On Wednesday, I was in San Diego for work and a series of meetings with my team about the coming year’s plans. I stayed at the Mission Valley Resort, a rather dated, spread out compound of buildings, pools and various lobbies and golf courses. All right up against the never-quiet I8, a quaint little eight-lane speedway with an off-ramp right in front of the hotel. My boss unknowingly slept with a roach…at least until it tried to climb into his ear. I sat by the pool for a couple of hours, too cold to swim, and read part of Fear and Loathing on the Campaign Trail, 72.
Later in the afternoon, we had an impromptu meeting about some of the preparations for the following day’s presentations, and then we decided to head to Old Town for dinner. With us were a couple of people from out of town, Colorado, Pennsylvania and New York, so we wanted to take them to some authentic Mexican food. We chose El Fandango merely by chance, as it was the first Mexican restaurant that wasn’t packed to the gills with tourists all looking for the same thing, something to eat.
I ordered the usual fare I always get when I eat Mexican food at a restaurant I’ve never been to, enchiladas, safety entrees that I think restaurants can’t possibly screw up. And I’m usually right. There are certain types of foods at certain places that are staples to the industry. Enchiladas at Mexican restaurants.
We were sitting up against the wall, in the front corner of the room. I was the third person in at our table on my side, and when the food finally came, the waitress set down the first two plates in front of the people to my left and then she started to reach out with my plate. Since we were backed up against the wall, she lifted the plate up over the guy’s head next to me, intent on sideling the plate to the table between our shoulders. It didn’t look like an easy maneuver to me, so I reached up to help her by taking the plate from her.
The waitress said, “It’s okay, the plate is hot.” This should have translated to me to mean, “don’t touch it, gringo, you’ll burn your stupid pasty white hand.” But instead, I grabbed a hold of the plate with my right hand to guide it to the table. She said again slightly more insistent, “It’s hot.” But it was too late, the weight of the plate was in my hand.

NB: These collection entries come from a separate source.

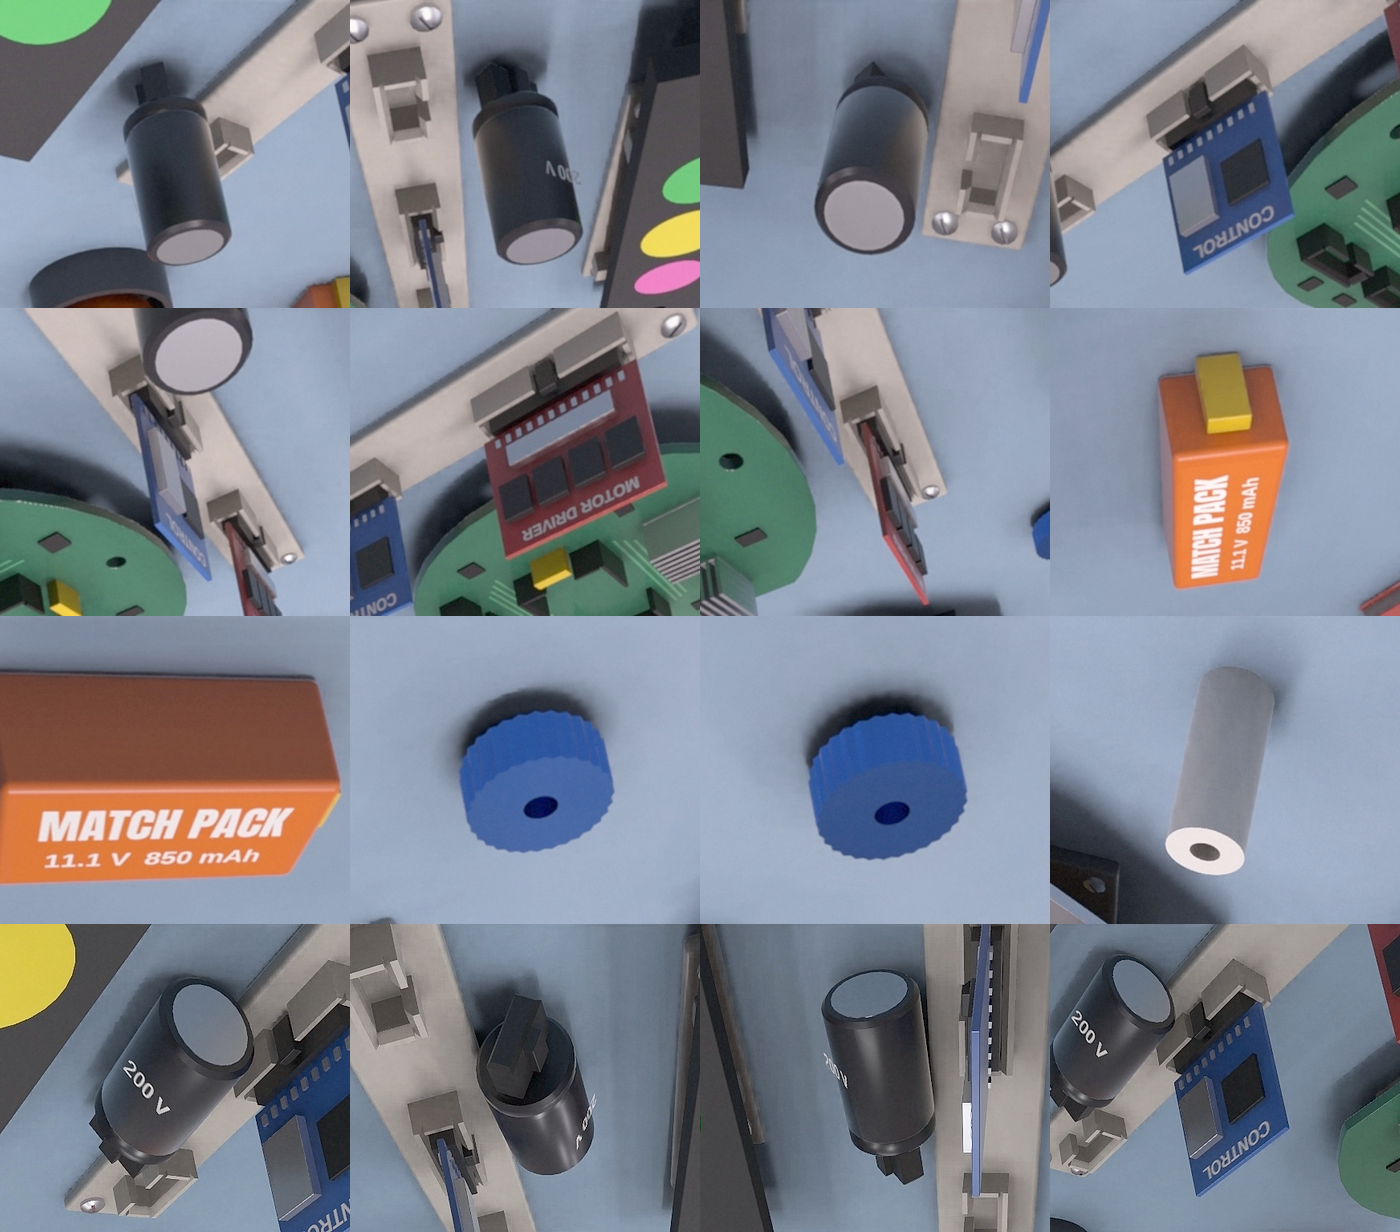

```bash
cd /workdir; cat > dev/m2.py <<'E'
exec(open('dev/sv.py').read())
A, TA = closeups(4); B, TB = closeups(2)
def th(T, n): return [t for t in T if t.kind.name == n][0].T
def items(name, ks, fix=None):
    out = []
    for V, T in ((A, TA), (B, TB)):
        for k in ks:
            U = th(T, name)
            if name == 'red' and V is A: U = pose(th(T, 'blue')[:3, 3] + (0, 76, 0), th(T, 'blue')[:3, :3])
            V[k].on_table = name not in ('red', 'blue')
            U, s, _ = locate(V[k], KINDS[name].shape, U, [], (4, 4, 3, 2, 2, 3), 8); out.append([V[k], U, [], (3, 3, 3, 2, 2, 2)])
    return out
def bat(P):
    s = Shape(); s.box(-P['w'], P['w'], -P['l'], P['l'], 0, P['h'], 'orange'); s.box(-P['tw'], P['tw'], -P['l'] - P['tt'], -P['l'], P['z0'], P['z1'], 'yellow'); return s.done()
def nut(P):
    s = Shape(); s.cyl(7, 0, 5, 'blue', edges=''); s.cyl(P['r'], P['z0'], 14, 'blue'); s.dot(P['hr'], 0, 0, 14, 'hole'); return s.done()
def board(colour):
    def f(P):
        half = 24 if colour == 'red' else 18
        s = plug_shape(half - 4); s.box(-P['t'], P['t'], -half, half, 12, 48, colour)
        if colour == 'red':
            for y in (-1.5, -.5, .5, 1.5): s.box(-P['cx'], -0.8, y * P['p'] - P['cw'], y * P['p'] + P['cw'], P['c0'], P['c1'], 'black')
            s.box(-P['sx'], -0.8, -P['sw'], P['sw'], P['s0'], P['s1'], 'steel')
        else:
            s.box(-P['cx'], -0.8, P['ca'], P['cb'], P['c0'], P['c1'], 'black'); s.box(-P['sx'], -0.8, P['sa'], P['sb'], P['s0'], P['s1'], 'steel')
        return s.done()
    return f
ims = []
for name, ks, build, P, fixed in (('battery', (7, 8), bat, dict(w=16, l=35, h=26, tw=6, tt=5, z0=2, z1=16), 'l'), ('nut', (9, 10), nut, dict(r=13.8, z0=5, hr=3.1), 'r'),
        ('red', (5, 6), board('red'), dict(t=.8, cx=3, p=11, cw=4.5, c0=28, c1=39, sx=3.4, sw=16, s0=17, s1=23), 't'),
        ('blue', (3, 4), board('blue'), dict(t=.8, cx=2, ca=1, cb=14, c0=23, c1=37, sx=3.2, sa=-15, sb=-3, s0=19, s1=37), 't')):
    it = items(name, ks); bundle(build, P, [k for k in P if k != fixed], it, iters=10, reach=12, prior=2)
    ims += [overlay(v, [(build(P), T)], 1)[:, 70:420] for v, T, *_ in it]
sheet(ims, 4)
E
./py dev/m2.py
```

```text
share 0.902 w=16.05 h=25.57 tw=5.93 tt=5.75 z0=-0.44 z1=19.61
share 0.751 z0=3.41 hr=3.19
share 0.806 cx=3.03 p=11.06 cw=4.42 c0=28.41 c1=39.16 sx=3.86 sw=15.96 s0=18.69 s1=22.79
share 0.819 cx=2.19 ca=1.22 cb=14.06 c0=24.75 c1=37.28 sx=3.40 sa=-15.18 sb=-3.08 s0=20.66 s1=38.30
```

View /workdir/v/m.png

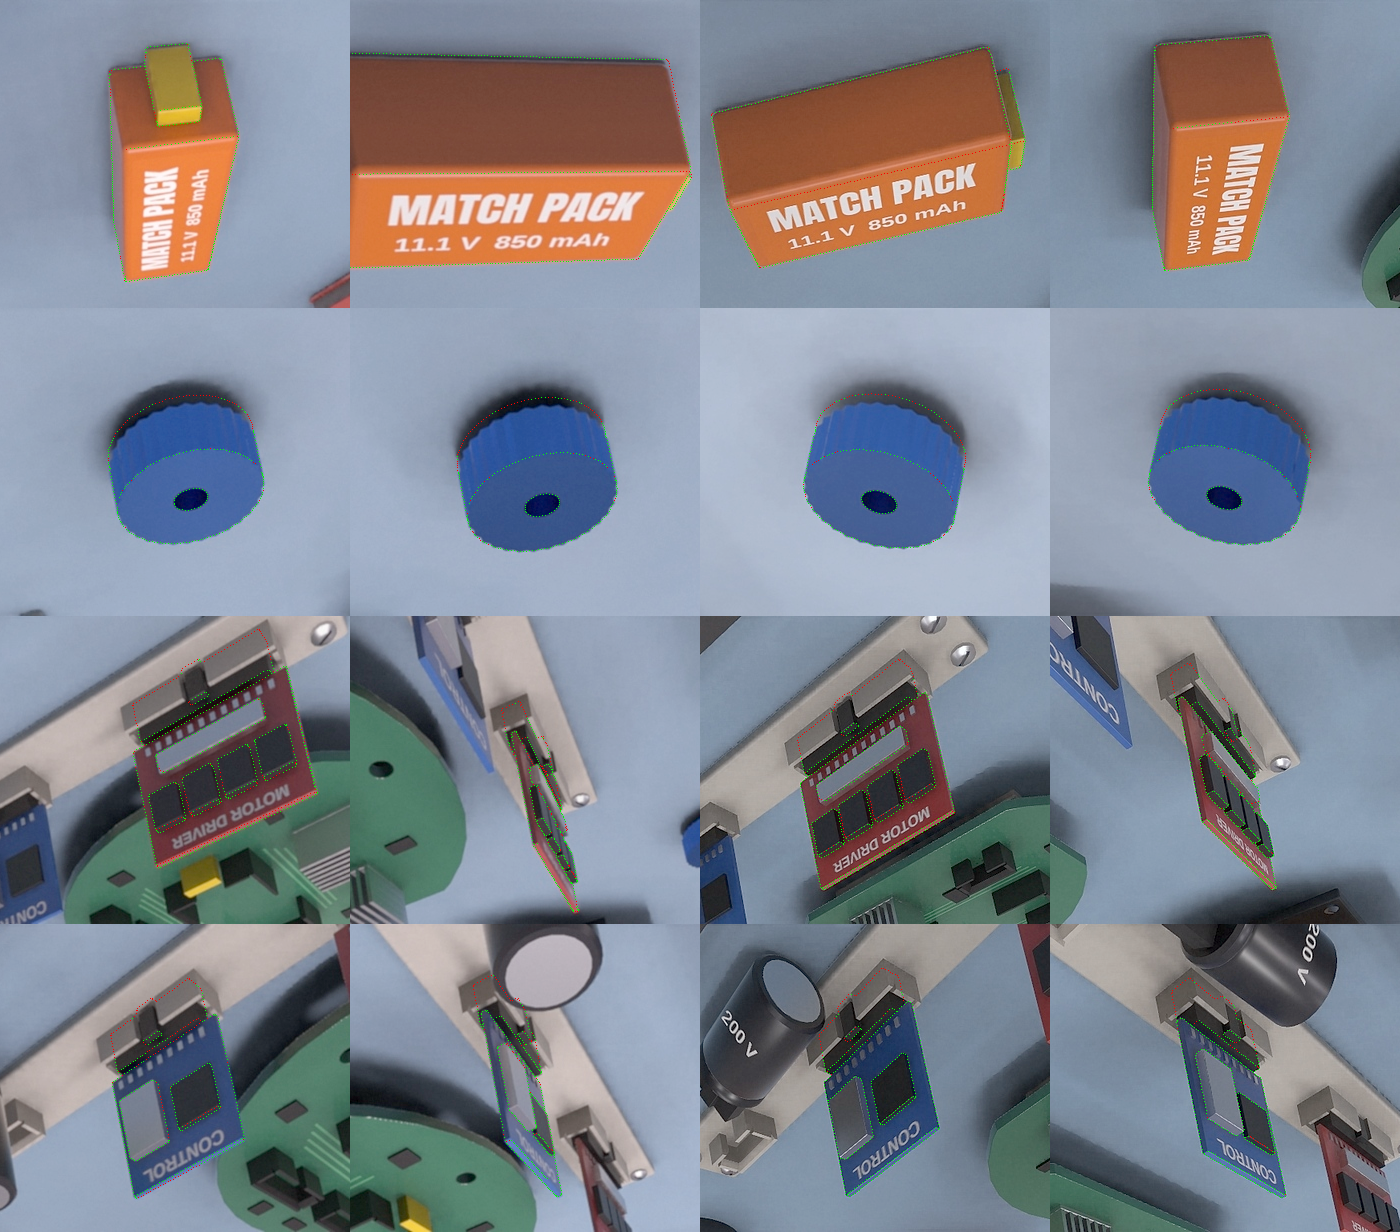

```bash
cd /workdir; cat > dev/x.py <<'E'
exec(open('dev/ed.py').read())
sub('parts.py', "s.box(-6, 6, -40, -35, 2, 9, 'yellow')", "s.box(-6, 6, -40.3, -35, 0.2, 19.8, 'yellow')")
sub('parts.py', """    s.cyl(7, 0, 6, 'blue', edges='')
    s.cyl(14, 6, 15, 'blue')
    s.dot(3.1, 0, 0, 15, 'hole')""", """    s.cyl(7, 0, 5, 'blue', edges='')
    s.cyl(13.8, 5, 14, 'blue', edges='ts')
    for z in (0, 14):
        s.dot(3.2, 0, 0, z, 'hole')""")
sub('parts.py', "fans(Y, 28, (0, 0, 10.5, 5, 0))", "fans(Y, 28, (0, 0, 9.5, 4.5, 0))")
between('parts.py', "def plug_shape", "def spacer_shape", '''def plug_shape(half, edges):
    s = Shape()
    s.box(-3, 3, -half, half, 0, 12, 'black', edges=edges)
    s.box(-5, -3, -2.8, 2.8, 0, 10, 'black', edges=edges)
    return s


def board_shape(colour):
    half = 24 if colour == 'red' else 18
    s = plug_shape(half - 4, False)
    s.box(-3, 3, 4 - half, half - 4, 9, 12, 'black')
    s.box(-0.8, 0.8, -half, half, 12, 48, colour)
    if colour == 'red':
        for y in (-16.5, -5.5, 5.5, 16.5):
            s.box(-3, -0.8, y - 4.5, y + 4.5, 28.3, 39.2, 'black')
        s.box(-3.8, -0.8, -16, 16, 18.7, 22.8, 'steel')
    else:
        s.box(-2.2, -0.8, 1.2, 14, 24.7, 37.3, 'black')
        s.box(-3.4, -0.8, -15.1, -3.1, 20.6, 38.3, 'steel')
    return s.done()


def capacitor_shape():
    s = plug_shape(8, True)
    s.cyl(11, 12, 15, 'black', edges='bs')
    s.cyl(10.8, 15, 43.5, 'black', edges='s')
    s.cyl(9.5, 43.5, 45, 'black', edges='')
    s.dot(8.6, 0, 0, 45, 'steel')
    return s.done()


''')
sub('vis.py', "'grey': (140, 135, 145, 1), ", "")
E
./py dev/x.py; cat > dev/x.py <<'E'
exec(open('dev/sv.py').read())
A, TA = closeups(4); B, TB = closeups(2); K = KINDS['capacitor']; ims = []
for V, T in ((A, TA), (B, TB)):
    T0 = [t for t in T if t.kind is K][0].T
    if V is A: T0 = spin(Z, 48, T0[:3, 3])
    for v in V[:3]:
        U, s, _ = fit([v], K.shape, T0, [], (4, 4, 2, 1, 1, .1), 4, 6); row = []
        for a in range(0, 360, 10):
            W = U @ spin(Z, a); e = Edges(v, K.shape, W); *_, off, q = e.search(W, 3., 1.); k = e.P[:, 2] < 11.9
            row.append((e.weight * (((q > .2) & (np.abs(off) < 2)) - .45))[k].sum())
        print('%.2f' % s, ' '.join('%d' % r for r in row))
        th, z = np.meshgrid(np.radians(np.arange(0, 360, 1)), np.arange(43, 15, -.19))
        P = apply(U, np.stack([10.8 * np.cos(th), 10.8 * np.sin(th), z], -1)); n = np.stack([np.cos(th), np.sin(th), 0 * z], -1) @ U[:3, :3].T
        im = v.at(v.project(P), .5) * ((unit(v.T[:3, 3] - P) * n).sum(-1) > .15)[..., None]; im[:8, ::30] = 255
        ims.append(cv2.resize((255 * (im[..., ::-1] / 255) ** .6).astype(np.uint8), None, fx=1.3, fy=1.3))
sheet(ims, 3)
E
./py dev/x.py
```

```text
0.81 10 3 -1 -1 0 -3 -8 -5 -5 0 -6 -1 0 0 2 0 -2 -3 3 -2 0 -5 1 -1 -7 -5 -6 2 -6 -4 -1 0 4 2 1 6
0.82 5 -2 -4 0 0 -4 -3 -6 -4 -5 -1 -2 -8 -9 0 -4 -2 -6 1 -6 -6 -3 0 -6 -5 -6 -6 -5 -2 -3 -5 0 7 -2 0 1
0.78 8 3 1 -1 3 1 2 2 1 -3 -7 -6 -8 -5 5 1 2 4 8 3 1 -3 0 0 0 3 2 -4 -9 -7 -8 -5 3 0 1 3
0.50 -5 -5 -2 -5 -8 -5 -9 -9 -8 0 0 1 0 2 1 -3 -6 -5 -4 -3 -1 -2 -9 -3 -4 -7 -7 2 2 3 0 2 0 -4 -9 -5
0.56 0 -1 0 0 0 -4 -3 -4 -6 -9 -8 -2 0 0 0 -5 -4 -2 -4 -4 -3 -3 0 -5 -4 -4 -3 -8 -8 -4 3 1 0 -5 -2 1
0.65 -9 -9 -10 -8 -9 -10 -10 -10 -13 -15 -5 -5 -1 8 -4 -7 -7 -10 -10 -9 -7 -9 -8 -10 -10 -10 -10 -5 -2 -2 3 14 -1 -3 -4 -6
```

Everywhere I go, the server tells me, as she slides the plate on the table in front of me, “The plate is hot,” “Careful, the plate is hot.” How many of us still touch the plate? Remember the “Seinfeld” episode about this very topic? We want to know what, exactly, is the server’s idea of a hot plate. Is it to judge our sensitivity to hot things or are we judging that of the server? Invariably the plate is never that hot, so the warnings become trite platitudes we expect from overly cautious waitresses looking to protect the business from lawsuits brought down on them by paper-skinned suit-happy diners. So, for our entire lives, waitresses have been crying wolf about hot plates when, in fact, they’re mildly warm, at best.
So, when this woman suggested that I be careful, that the plate is hot, I hardly paid any attention to her, instead grabbing the plate without a second thought. That was my mistake, as I have never held onto anything hotter in my life. It scalded my hand for the entire second and a half it took us to deliver the plate to the table. She kept her hand on it, which slowed me down from dropping it in front of me, and I kept holding onto it because I didn’t want to let go in the chance that she was also letting go of it and that plate would have ended up in my lap.
The second I was able to let go of the plate, I quickly wrapped my hand around a glass of ice water, exclaiming to the waitress, “How could you possibly hold onto that?” You see, part of the “cry wolf” rouse in this case was the fact that she wasn’t using a potholder to hold onto that plate. So, why wouldn’t I think I could do it too! After all, she was as merely mortal as I am, and I can't imagine her hands being any tougher than mine. She told me that she’s “done it a few times before,” but she flashed me her palms and they didn't look like the tred of a tire, but instead regular fleshy hands, callous free even.
That's what I get for chosing a career as a writer/editor. My hands barely touch anything through the course of a day but soft keys on a non-abrasive, temperature controled keyboard.
When I finally pulled my hand away from the glass of water, a rounded welt had formed, circling from the middle of my middle finger down into the palm of my hand.
Great, a second degree burn, and in an hour or two later, a series of shiny white blisters had formed… and it still hurts, two days later. I honestly have no idea how it was physically possible for that woman to be able to touch that plate, much less carry it from the kitchen to my table, along with three other plates I can only assume were just as hot.
So, word to the wise. Even though 99 servers have told you that the plate is hot and you later find out that it really wasn't, it only takes one to scar you for life, making you listen to the next 99—even though they’re never as hot as the server pretends. Or are they? The only thing you can do is find out by touching them, right?